Estiveram contra nós, contra camaradas militares, contra os que apoiavam
as reivindicações populares e queriam precisamente consolidar
essas reivindicações que haviam sido alcançadas.
NK: Fala de propaganda reaccionária e anticomunista destinada a dividir
o processo político. Nós, latino americanos, conhecemos muito bem
isso. A CIA estava activa em Portugal?
Gen. Vasco Gonçalves: A CIA estava activa! Sim! Juntamente com a CIA
estavam activos os serviços de inteligência britânicos.
Quanto à CIA é bem conhecido o caso do ex-embaixador norte-
americano em Portugal no tempo da revolução, Frank Carlucci, que
depois da sua acção em Portugal foi promovido nos Estados Unidos
a vice-director da CIA. Também são bem conhecidos os elogios
mútuos que trocaram Mário Soares, secretário-geral do
Partido Socialista e apoio civil da contra- revolução, e Frank
Carlucci. Soares chegou a enaltecer recente e publicamente o grande papel
deste homem da CIA na "instauração da democracia em
Portugal"... Depois dessas declarações que mais se pode
acrescentar?...
NK: A CIA também estava infiltrada nas Forças Armadas?
Gen. Vasco Gonçalves: É minha convicção que sim.
No entanto, as condições que vivemos em Portugal não foram
as mesmas que se viveram no Chile em 1973, onde a CIA tinha maior
influência. Em Portugal, a burguesia, encabeçada pelo PS e pelo
PSD, conseguiu dividir o MFA e os próprios trabalhadores. A
contra-revolução foi feita por uma via quase pacífica, ao
contrário do que aconteceu no Chile.
NK: Qual é então o balanço?
Gen. Vasco Gonçalves: Na hora de fazer um balanço das causas
pelas quais fomos derrotados, eu penso que a sobrevivência e
permanência da ideologia pequeno-burguesa e burguesa entre a maioria das
massas trabalhadoras e entre a maioria dos militares possibilitaram que a
direita e a direcção do Partido Socialista golpeassem a
direcção da revolução. Deste modo a
direcção do Partido Socialista esforçou-se por definir os
militares revolucionários e o Movimento das Forças Armadas (MFA)
como comunistas. Diziam-nos que éramos todos comunistas, para assim
poderem acusar-nos, isolar-nos e afastar-nos. Isso foi o que a
direcção do Partido Socialista conseguiu. De aí em
diante, desde 1976 até aos nossos dias, Portugal foi e é
governado pela direita.
NK: O senhor então era comunista?
Gen. Vasco Gonçalves: Eu então era marxista e continuo a
sê-lo.
NK: Como se formou? Como chegou ao marxismo dentro das Forças Armadas?

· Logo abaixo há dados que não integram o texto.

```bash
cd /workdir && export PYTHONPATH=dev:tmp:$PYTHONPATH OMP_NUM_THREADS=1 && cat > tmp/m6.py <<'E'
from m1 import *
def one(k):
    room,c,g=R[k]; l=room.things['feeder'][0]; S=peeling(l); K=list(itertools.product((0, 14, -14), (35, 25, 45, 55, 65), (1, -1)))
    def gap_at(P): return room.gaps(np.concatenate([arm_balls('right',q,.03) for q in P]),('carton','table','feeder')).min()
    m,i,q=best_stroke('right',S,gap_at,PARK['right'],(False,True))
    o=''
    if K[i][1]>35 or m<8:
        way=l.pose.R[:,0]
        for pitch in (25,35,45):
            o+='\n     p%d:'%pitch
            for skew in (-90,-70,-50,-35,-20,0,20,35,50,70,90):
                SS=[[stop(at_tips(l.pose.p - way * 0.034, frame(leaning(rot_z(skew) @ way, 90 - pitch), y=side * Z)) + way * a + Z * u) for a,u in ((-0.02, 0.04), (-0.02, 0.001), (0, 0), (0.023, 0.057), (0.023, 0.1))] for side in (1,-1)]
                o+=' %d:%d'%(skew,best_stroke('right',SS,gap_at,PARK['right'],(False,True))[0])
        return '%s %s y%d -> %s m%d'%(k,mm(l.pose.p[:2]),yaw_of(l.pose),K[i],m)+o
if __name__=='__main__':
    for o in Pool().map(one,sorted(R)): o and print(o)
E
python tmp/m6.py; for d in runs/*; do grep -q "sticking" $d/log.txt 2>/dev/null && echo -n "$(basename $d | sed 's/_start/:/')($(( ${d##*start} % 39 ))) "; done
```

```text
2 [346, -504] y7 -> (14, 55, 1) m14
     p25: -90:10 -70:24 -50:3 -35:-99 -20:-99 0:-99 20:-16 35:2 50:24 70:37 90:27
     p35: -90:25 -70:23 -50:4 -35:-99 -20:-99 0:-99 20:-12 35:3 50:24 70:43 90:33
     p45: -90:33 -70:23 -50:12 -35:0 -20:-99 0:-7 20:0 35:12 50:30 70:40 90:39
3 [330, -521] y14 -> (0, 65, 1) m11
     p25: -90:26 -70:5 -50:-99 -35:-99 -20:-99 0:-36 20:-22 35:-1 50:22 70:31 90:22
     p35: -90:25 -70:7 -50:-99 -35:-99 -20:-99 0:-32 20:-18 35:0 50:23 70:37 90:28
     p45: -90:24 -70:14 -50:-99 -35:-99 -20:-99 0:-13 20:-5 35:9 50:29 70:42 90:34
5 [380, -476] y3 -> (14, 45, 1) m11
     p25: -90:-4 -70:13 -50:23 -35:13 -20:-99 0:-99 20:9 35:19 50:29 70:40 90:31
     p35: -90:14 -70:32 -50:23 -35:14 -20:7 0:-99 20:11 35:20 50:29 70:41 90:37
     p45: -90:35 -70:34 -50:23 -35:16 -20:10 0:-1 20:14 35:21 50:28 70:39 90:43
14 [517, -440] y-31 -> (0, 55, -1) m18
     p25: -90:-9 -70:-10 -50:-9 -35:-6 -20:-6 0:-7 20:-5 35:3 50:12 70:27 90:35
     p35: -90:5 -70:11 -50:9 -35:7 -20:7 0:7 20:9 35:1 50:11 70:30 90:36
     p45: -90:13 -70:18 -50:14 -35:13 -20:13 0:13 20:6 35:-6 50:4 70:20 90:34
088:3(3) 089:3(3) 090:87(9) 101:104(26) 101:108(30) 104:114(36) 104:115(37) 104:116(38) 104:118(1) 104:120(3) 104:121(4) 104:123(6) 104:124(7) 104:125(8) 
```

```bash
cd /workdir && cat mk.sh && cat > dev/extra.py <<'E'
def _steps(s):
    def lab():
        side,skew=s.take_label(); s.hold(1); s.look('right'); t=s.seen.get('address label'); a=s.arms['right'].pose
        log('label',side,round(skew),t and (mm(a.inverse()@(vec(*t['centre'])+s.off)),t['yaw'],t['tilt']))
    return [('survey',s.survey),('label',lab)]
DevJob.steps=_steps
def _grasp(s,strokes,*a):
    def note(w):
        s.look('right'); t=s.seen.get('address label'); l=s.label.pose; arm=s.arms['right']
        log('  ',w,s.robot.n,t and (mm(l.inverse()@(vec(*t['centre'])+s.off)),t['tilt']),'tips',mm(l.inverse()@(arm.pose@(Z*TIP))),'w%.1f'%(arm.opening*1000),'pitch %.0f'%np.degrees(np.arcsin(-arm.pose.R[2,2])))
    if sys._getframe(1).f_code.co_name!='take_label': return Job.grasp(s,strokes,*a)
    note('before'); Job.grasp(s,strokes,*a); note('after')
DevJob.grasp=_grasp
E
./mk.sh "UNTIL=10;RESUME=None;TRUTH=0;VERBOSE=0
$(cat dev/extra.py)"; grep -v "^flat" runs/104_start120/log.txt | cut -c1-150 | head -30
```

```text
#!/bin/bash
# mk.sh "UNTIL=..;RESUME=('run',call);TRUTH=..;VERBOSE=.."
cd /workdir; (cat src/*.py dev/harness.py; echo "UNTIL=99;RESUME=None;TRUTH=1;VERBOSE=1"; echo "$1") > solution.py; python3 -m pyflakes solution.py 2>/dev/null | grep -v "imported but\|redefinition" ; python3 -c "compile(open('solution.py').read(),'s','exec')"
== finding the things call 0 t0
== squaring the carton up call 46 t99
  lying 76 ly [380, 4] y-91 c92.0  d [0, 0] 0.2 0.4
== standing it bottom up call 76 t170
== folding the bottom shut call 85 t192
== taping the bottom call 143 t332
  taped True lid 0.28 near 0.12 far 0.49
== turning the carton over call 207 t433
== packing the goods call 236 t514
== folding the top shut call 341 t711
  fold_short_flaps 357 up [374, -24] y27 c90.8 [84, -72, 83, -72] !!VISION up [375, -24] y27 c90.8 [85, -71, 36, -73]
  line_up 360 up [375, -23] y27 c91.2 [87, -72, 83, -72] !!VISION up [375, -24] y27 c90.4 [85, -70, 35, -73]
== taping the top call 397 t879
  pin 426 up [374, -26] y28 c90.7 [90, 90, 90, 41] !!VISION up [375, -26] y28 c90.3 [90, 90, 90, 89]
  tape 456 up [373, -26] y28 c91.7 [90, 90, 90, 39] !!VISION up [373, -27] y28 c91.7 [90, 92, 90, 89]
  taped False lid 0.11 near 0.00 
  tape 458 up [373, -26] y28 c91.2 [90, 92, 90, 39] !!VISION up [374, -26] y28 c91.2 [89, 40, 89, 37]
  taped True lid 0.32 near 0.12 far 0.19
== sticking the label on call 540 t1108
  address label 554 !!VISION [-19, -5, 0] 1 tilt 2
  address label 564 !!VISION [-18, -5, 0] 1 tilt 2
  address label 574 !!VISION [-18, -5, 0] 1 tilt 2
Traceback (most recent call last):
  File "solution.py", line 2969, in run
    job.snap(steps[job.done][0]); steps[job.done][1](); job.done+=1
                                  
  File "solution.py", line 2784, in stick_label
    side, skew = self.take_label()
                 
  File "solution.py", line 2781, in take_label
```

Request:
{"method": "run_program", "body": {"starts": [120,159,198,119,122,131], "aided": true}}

Gen. Vasco Gonçalves: Nos tempos de estudante.
NK: O que estudava?
Gen. Vasco Gonçalves: Estava na Faculdade de Ciências. Estudava
engenharia militar.
NK: Era uma universidade civil?
Gen. Vasco Gonçalves: Sim, era uma universidade civil. Para entrar na
escola militar estudei num curso de engenharia que se cursava durante
três anos na Faculdade de Ciências. Ali afeiçoei-me a
amigos, que eram estudantes, e a outro grande amigo, um professor que me levou
a compreender as relações sociais.
NK: Eram muitos os estudantes marxistas?
Gen. Vasco Gonçalves: Não, na realidade não eram muitos.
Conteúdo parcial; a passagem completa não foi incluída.